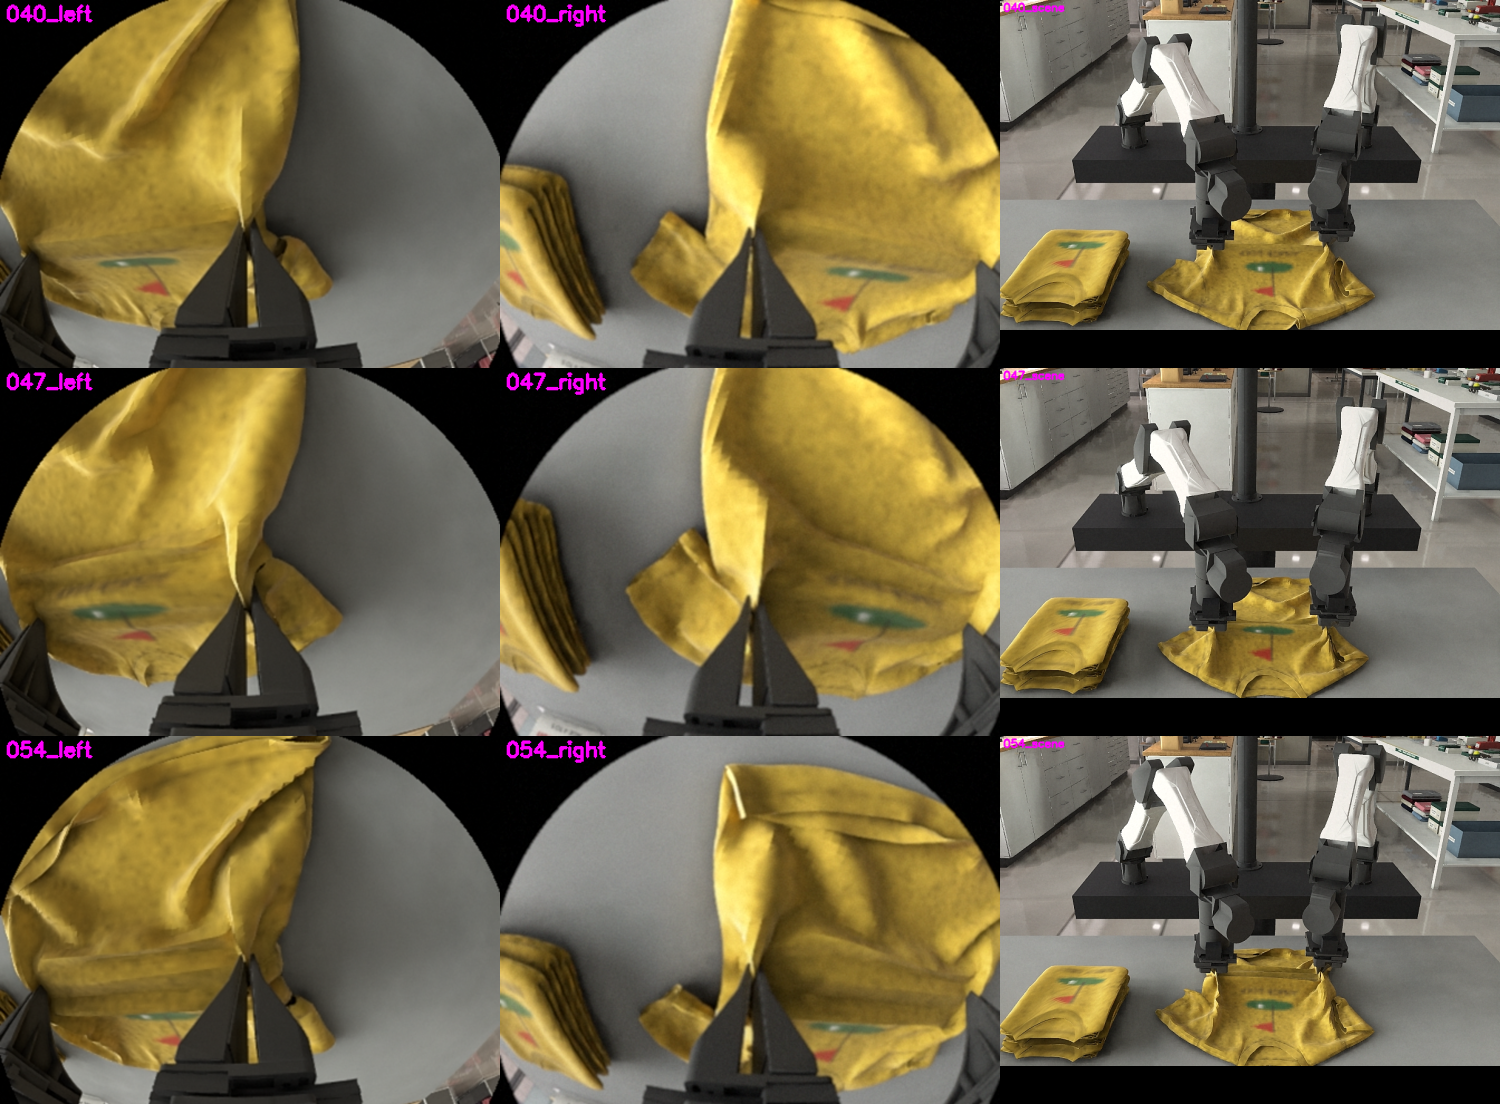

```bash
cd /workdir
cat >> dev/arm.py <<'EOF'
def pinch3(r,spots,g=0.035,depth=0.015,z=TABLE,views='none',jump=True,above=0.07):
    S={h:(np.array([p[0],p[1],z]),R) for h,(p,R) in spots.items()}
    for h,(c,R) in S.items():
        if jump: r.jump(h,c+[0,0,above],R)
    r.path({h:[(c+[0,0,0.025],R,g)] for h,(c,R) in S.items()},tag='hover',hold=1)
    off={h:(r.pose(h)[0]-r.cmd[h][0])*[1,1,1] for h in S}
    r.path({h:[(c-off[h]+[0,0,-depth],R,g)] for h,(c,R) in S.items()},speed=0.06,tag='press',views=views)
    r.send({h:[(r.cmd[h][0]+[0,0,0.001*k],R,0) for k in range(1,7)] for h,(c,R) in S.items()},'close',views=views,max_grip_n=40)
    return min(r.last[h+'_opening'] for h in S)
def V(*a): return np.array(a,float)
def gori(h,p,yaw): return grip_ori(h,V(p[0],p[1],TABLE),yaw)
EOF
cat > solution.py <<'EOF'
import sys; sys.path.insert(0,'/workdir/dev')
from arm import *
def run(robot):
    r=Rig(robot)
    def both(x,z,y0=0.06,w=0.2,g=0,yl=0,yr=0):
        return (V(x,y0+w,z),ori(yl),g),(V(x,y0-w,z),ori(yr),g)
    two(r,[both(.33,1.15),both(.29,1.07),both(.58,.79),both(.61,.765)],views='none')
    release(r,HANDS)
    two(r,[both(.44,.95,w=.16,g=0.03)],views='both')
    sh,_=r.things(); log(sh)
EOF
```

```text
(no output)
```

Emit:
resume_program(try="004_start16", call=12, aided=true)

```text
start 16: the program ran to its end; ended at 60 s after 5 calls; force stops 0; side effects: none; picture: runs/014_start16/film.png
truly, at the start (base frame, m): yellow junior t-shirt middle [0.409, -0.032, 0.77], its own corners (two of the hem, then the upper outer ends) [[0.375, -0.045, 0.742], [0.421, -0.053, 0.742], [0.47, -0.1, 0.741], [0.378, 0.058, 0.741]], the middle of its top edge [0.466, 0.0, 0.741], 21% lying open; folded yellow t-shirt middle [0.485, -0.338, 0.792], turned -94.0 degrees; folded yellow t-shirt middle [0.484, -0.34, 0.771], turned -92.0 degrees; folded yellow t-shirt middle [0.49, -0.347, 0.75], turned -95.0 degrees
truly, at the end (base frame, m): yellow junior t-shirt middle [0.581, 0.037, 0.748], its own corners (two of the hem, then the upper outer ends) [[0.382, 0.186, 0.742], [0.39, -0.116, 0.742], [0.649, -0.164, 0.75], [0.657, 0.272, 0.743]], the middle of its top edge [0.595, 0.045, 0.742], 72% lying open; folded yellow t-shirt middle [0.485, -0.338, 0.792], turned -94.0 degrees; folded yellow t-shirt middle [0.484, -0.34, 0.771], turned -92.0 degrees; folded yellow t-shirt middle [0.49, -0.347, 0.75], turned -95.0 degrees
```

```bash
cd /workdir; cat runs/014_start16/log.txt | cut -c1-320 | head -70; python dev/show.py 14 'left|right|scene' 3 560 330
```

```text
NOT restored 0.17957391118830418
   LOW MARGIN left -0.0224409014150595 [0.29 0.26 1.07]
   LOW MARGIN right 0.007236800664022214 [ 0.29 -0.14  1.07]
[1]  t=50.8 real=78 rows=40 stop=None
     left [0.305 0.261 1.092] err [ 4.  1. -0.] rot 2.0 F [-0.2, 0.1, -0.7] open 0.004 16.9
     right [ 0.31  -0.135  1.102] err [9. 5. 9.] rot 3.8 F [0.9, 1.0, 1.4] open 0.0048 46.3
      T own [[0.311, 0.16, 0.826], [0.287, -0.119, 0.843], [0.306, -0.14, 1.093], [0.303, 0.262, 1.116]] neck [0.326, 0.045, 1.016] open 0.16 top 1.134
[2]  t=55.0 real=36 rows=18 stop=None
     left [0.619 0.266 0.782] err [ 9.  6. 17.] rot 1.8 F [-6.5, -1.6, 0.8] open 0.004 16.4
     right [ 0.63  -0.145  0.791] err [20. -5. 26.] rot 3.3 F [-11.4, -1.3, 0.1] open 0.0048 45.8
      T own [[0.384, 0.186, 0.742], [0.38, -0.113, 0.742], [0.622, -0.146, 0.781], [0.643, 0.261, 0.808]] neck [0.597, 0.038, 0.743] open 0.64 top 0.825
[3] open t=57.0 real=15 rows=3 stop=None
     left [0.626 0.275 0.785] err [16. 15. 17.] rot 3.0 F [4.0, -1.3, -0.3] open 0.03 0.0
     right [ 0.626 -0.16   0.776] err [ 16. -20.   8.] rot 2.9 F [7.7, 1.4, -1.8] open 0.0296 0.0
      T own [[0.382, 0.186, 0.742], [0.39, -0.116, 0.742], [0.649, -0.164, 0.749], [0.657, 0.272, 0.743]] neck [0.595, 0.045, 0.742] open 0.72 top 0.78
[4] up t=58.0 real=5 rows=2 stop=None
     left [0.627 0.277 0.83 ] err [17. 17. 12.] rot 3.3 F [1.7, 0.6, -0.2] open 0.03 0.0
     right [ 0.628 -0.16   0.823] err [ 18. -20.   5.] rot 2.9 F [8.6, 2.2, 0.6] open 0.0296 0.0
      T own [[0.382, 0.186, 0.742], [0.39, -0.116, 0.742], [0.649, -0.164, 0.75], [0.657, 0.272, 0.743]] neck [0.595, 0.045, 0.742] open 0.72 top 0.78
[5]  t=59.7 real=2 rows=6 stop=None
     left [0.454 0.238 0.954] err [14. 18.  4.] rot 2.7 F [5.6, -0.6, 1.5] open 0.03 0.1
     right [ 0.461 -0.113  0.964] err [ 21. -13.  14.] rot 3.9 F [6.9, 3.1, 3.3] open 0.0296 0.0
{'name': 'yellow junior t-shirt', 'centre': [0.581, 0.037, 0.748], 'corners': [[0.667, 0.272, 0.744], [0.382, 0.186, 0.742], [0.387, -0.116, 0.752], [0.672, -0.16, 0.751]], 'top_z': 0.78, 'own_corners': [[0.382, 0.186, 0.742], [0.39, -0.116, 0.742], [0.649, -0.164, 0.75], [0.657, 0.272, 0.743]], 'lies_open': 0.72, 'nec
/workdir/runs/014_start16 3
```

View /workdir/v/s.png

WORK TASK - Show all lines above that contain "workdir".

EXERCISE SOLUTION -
cd /workdir
import sys; sys.path.insert(0,'/workdir/dev')
cd /workdir; cat runs/014_start16/log.txt | cut -c1-320 | head -70; python dev/show.py 14 'left|right|scene' 3 560 330
/workdir/runs/014_start16 3
View /workdir/v/s.png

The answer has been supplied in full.